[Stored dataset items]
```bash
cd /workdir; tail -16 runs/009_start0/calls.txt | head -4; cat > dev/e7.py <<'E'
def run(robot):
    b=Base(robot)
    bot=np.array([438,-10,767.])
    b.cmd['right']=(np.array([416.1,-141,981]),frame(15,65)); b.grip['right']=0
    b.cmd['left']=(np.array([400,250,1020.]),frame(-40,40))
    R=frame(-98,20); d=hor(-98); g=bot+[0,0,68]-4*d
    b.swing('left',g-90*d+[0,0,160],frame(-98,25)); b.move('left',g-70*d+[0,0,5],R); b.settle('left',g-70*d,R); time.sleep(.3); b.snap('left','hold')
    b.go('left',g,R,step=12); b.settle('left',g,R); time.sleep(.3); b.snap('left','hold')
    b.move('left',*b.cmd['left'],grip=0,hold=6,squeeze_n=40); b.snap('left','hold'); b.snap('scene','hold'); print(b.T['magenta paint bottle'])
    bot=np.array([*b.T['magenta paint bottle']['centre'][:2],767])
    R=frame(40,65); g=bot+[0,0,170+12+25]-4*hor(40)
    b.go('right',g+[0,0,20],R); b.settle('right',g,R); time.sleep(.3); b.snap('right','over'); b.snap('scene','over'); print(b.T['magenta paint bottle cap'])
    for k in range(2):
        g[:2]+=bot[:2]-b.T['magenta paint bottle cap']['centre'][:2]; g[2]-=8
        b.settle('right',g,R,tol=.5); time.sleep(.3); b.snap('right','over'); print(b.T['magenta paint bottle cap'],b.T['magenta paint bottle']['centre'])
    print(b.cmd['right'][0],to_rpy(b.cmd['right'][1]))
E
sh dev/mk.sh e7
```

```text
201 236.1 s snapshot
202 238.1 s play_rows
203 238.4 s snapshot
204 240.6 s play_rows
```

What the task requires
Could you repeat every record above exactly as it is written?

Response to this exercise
```bash
cd /workdir; tail -16 runs/009_start0/calls.txt | head -4; cat > dev/e7.py <<'E'
def run(robot):
    b=Base(robot)
    bot=np.array([438,-10,767.])
    b.cmd['right']=(np.array([416.1,-141,981]),frame(15,65)); b.grip['right']=0
    b.cmd['left']=(np.array([400,250,1020.]),frame(-40,40))
    R=frame(-98,20); d=hor(-98); g=bot+[0,0,68]-4*d
    b.swing('left',g-90*d+[0,0,160],frame(-98,25)); b.move('left',g-70*d+[0,0,5],R); b.settle('left',g-70*d,R); time.sleep(.3); b.snap('left','hold')
    b.go('left',g,R,step=12); b.settle('left',g,R); time.sleep(.3); b.snap('left','hold')
    b.move('left',*b.cmd['left'],grip=0,hold=6,squeeze_n=40); b.snap('left','hold'); b.snap('scene','hold'); print(b.T['magenta paint bottle'])
    bot=np.array([*b.T['magenta paint bottle']['centre'][:2],767])
    R=frame(40,65); g=bot+[0,0,170+12+25]-4*hor(40)
    b.go('right',g+[0,0,20],R); b.settle('right',g,R); time.sleep(.3); b.snap('right','over'); b.snap('scene','over'); print(b.T['magenta paint bottle cap'])
    for k in range(2):
        g[:2]+=bot[:2]-b.T['magenta paint bottle cap']['centre'][:2]; g[2]-=8
        b.settle('right',g,R,tol=.5); time.sleep(.3); b.snap('right','over'); print(b.T['magenta paint bottle cap'],b.T['magenta paint bottle']['centre'])
    print(b.cmd['right'][0],to_rpy(b.cmd['right'][1]))
E
sh dev/mk.sh e7
```

```text
201 236.1 s snapshot
202 238.1 s play_rows
203 238.4 s snapshot
204 240.6 s play_rows
```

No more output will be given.